Du temps où la commune de Mons-en-Barœul n’était encore qu’un gros village, de multiples chemins aux noms poétiques sillonnaient la campagne environnante. Ils ont presque tous disparu pour laisser place à la ZUP, décidée au début des années 60. Petit coup d’œil dans le rétro avant ce tournant.

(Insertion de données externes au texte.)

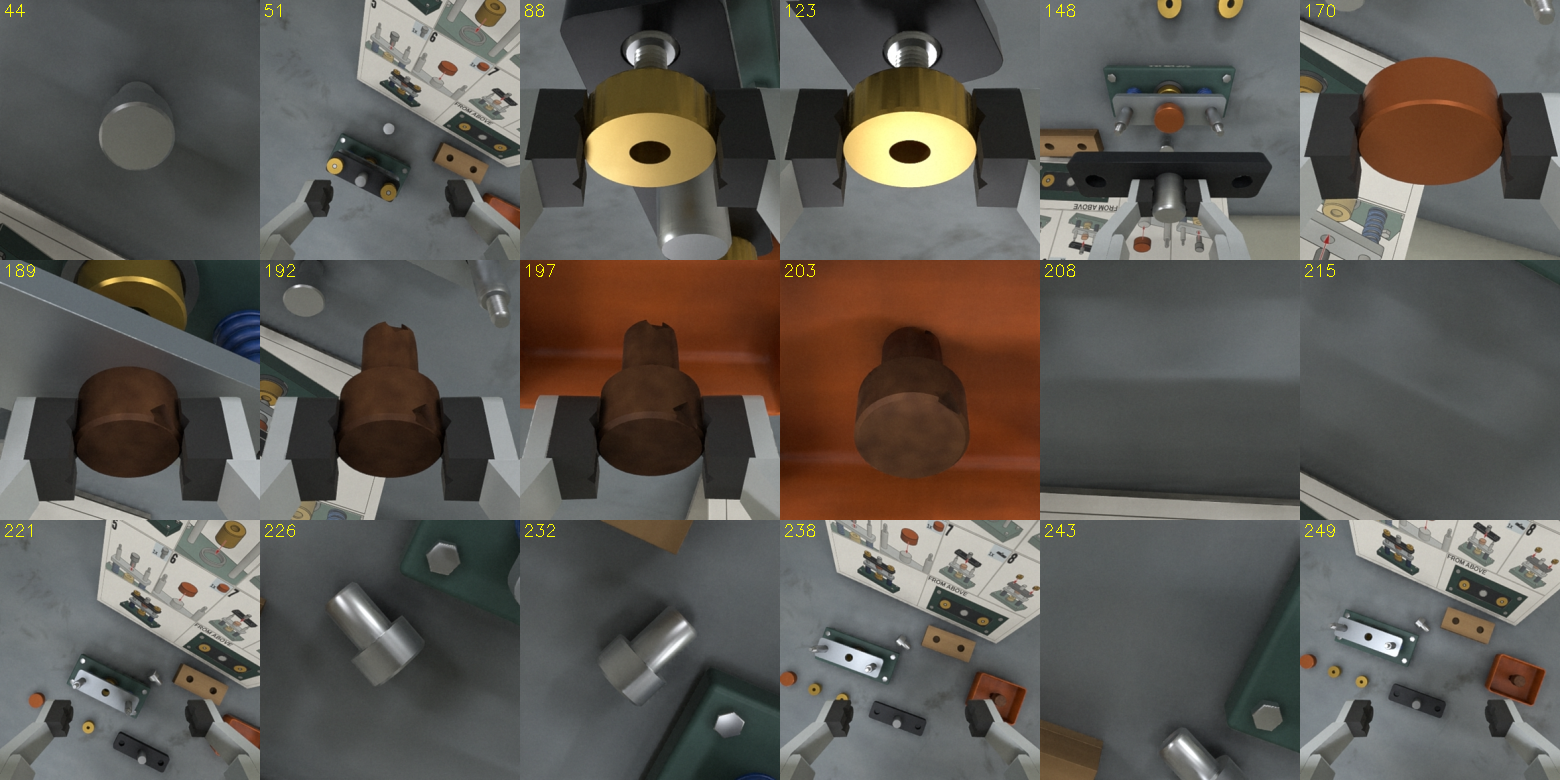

Le sentier des Près (ou chemin rural n°5) portait bien son nom. Il partait, au niveau de la rue Jean Jaurès, pour rejoindre la rue Faidherbe, puis la rue Rabelais aboutissant de la sorte à la Plaine du Fort. C’était un itinéraire exclusivement campagnard. Mais, à cette époque du milieu des années 1950, la ville de Lille est à l’étroit dans son enceinte historique : elle est dans l’impossibilité de poursuivre son expansion. Ainsi décide-t-on de créer, à Mons-en-Barœul, la plus grande « zone à urbaniser en priorité » de la métropole. Le 9 mars 1957, le conseil municipal donne un avis favorable à l’avant-projet. Le 27 novembre 1959, il décide officiellement «  de créer une ZUP sur la plaine de Mons  ». Le 9 juillet 1963, le plan de masse d’Henri Chomette, architecte-urbaniste, est adopté par le maire, Félix Peltier, et son conseil municipal. La plaine de Mons est divisée en quatre parties au moyen de deux axes perpendiculaires structurants, avenue Schuman / avenue Sangnier.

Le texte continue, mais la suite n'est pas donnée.